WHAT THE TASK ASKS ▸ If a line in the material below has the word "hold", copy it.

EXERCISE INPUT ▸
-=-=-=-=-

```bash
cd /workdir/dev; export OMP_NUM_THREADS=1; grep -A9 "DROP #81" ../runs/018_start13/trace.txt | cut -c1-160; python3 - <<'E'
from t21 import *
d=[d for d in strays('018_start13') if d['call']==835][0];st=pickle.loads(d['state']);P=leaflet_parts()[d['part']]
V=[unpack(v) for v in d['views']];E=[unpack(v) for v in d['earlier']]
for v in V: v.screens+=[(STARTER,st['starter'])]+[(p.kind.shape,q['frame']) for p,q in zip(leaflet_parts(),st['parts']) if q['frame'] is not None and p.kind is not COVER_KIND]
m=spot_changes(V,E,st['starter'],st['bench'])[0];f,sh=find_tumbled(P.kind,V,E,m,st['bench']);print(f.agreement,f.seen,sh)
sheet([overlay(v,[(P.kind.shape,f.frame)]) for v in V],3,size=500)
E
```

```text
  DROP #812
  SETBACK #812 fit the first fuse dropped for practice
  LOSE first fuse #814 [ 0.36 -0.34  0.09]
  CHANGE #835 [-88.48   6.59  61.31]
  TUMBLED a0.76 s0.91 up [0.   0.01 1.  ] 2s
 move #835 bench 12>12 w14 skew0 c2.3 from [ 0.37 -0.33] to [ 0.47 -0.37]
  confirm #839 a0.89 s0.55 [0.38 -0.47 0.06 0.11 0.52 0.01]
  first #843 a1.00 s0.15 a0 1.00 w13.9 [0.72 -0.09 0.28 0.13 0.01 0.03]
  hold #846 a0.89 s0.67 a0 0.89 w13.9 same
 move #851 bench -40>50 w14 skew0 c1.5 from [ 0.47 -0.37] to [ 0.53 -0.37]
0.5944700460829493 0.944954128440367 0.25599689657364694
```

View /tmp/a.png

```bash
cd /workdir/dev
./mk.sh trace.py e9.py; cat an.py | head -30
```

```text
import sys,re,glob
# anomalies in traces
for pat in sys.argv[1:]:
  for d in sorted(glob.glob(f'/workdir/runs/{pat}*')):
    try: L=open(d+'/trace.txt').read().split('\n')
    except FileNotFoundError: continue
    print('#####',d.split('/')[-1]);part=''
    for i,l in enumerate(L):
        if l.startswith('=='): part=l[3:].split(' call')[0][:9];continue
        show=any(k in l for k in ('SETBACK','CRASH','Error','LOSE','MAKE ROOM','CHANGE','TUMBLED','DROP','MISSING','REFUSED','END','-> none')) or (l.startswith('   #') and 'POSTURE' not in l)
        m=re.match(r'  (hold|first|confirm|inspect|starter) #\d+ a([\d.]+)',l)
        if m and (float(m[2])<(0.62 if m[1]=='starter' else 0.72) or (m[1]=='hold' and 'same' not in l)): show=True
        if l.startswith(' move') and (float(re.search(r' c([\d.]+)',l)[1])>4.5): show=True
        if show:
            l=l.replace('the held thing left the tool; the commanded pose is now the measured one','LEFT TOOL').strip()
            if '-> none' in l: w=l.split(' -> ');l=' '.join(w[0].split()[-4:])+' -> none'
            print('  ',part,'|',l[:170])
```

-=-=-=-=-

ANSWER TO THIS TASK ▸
  hold #846 a0.89 s0.67 a0 0.89 w13.9 same
        m=re.match(r'  (hold|first|confirm|inspect|starter) #\d+ a([\d.]+)',l)
        if m and (float(m[2])<(0.62 if m[1]=='starter' else 0.72) or (m[1]=='hold' and 'same' not in l)): show=True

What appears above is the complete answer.